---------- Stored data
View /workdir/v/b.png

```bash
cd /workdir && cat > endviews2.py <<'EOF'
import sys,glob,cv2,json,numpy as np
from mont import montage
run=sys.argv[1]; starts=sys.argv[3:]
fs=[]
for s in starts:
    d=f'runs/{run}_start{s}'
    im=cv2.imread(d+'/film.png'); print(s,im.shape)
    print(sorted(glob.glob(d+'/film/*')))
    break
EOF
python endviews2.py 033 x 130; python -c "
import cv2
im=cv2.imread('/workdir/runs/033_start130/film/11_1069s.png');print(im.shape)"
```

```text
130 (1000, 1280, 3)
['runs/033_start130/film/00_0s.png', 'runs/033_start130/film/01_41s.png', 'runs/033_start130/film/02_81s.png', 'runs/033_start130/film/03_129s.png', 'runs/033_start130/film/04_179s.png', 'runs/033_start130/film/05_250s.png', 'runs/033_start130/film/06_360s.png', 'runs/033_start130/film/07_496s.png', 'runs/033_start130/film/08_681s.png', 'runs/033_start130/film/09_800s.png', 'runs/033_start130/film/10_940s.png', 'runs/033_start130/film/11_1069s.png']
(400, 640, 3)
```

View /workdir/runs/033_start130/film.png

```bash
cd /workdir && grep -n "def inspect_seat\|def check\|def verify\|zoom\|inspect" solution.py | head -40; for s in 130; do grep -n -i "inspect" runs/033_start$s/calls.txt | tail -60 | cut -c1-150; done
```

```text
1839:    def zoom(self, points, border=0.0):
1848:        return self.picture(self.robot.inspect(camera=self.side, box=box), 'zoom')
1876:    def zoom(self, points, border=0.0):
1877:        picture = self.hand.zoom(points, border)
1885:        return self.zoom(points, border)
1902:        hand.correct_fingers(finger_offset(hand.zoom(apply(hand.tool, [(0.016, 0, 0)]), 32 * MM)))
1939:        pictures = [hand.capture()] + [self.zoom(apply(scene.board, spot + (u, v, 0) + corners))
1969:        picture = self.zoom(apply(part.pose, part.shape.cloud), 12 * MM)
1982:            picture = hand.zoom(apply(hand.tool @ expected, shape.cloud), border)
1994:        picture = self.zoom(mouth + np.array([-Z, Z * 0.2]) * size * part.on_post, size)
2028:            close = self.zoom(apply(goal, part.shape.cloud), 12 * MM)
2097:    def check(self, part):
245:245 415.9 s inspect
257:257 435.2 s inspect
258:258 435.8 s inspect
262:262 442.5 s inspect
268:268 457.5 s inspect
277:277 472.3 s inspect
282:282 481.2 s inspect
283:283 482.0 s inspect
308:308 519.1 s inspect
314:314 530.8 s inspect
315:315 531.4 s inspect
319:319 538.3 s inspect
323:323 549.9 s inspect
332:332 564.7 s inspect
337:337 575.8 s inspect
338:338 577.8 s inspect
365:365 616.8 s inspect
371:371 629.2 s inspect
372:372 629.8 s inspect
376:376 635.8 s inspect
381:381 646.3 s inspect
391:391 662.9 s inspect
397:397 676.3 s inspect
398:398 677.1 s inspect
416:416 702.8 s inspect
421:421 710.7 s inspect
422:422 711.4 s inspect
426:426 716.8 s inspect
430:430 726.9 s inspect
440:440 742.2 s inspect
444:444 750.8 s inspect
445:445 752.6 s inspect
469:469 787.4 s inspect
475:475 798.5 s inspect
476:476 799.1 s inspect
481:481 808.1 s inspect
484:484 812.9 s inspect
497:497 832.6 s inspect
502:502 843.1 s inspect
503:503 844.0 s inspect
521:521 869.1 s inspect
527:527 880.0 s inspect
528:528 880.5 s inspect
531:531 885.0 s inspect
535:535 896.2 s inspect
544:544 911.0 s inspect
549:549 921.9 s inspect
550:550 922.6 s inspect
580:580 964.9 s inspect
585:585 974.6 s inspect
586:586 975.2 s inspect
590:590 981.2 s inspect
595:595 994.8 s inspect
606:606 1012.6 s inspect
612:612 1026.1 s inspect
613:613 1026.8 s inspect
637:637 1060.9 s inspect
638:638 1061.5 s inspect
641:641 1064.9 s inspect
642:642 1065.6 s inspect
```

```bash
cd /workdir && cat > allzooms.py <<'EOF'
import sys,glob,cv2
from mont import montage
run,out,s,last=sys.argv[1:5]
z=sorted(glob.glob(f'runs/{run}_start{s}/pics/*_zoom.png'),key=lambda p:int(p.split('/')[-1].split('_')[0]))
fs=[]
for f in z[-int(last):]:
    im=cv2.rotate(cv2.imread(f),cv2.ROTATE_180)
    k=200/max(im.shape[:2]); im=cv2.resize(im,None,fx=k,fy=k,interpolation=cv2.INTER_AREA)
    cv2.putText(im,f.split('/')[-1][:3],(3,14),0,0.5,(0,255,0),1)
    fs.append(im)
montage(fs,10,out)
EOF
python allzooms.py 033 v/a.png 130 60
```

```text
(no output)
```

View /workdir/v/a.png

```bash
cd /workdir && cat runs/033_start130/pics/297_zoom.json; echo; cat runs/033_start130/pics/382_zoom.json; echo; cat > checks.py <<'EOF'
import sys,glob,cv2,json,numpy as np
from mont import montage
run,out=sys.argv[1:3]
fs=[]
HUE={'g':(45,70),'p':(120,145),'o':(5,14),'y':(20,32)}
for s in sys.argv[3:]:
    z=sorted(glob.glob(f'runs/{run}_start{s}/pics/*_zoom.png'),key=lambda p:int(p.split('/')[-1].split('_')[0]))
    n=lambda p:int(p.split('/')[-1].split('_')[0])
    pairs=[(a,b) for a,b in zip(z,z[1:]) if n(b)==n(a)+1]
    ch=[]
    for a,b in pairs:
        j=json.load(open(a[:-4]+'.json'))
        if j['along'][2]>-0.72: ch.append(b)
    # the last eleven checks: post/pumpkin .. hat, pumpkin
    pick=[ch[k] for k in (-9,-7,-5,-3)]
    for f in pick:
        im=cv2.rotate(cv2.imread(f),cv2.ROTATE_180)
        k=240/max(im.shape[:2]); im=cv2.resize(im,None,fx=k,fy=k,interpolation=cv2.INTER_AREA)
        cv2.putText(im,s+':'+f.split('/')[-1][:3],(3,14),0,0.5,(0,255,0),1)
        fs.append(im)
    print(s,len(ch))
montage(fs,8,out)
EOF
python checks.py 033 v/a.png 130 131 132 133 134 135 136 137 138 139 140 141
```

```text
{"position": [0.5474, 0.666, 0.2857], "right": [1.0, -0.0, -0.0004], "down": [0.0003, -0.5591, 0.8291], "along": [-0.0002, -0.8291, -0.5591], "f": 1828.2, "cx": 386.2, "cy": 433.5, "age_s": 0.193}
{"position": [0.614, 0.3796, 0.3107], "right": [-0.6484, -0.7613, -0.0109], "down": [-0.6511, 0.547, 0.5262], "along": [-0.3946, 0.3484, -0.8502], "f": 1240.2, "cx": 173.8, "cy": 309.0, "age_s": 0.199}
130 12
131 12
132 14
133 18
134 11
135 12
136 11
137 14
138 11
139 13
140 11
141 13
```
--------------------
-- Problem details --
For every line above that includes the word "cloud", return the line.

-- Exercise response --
1969:        picture = self.zoom(apply(part.pose, part.shape.cloud), 12 * MM)
1982:            picture = hand.zoom(apply(hand.tool @ expected, shape.cloud), border)
2028:            close = self.zoom(apply(goal, part.shape.cloud), 12 * MM)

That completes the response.